Dal paleolitico ai giorni nostri
Il volume della Srednja Europa – casa editrice specializzata in pubblicazioni storico-filologiche e in testi di didattica della storia –, comprende 330 pagine (prezzo di copertina 25 euro). L’autore ci guida in un percorso che parte grossomodo dal paleolitico superiore per arrivare praticamente ai giorni nostri, anticipando questo viaggio straordinario, articolato in sette capitoli, con una serie di cartine storico-geografiche che seguono l’evoluzione “politica” dell’Adriatico, corredando questo complesso lavoro con oltre 50 pagine di note, più altri “strumenti” utilissimi come cronologia, l’elenco quadrilingue (italiano, sloveno, croato, albanese) dei toponimi, nonché l’indice dei nomi.
Egidio Ivetic insegna all’Università di Padova e negli ultimi anni si impegna a promuovere la storia del Mediterraneo come insegnamento universitario e come disciplina storiografica in Italia. Agisce politicamente, per quanto possibile, sul piano dell’integrazione della macroregione Adriatico-Ionio.

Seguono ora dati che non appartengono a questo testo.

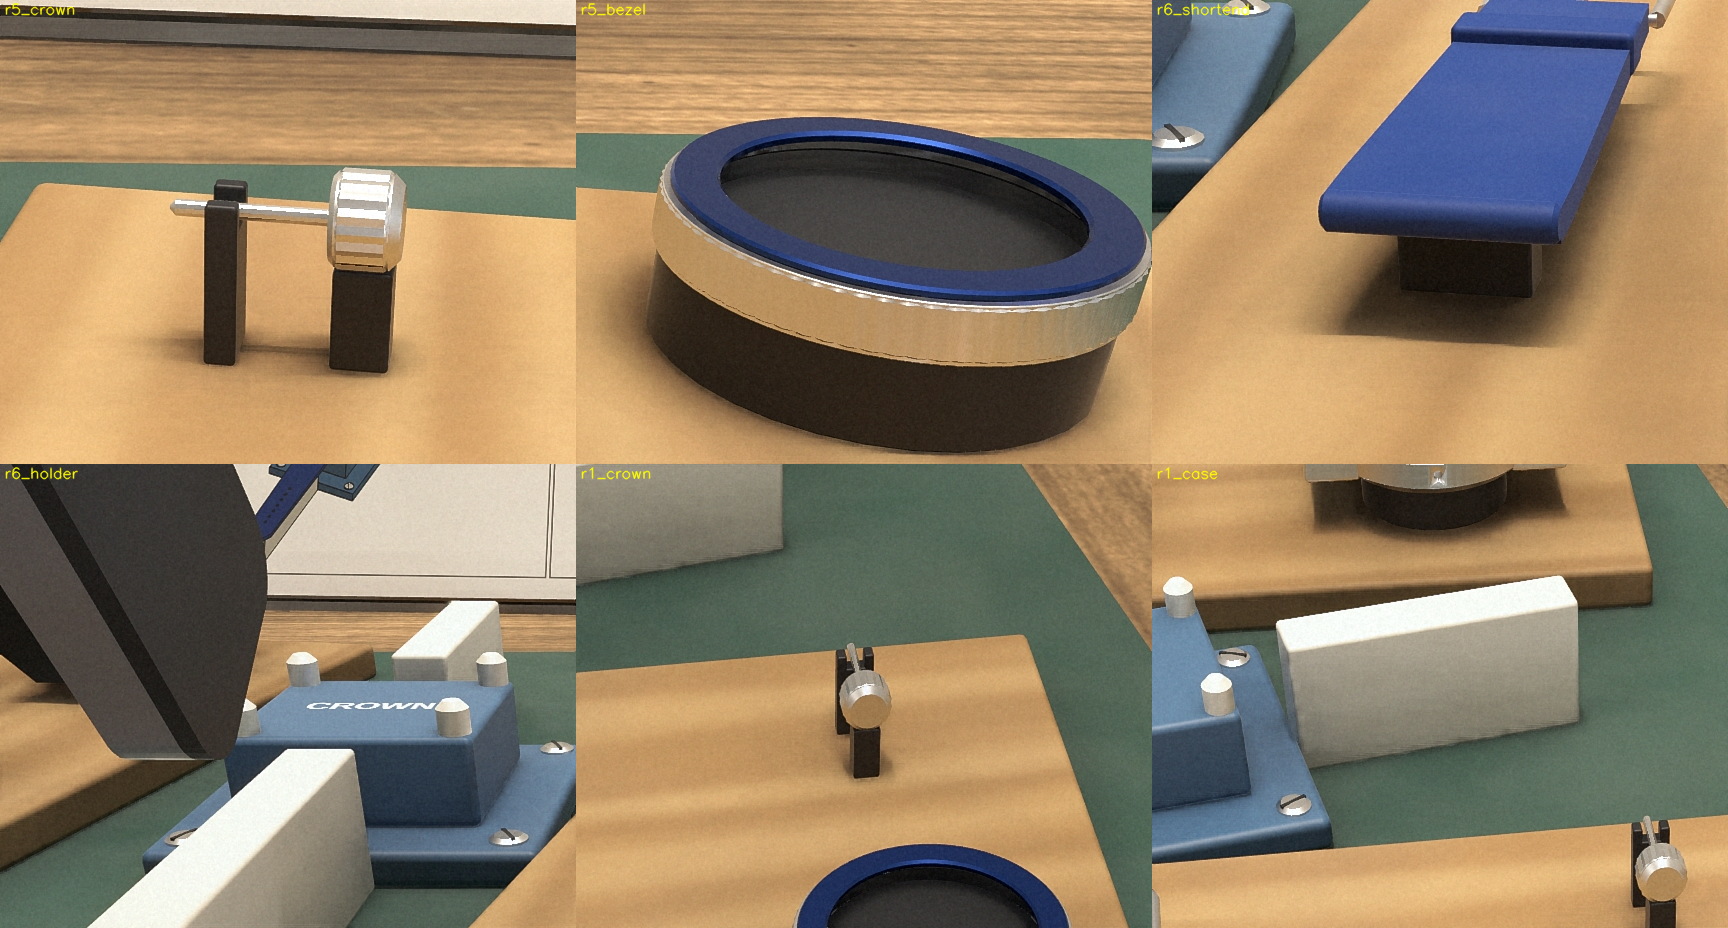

“Rappresento la mia università, sono uno stakeholder nel consorzio delle Università dell’area adriatico-ionica”, associazione nata nel 2000 ad Ancona con lo scopo di favorire la collaborazione tra atenei e centri di ricerca e che oggi comprende oltre 40 membri da Albania, Bosnia-Erzegovina, Croazia, Grecia, Italia, Montenegro, Serbia, Slovenia. E devo dire che fa impressione stare attorno a un tavolo con persone delle Università di Banja Luka, Tuzla, Tirana, del Politecnico delle Marche, Bari, Bologna, Zara, e succede ogni anno. È un nuovo modo di vivere questo spazio. Questo è ormai lo spirito del Ventunesimo secolo nell’Adriatico”, osserva Ivetic.
Ora, a parte la storia, si tratta di pensare anche a una cultura dell’Adriatico. “Concordo, non è facile, l’asimmetria economica e anche culturale può far paura dalla parte orientale, però nelle Marche, in Abruzzo e anche in altre parti d’Italia si guarda all’altra sponda come alla ricerca di un’alternativa e questo – conclude – è il punto di forza per la cultura croata”.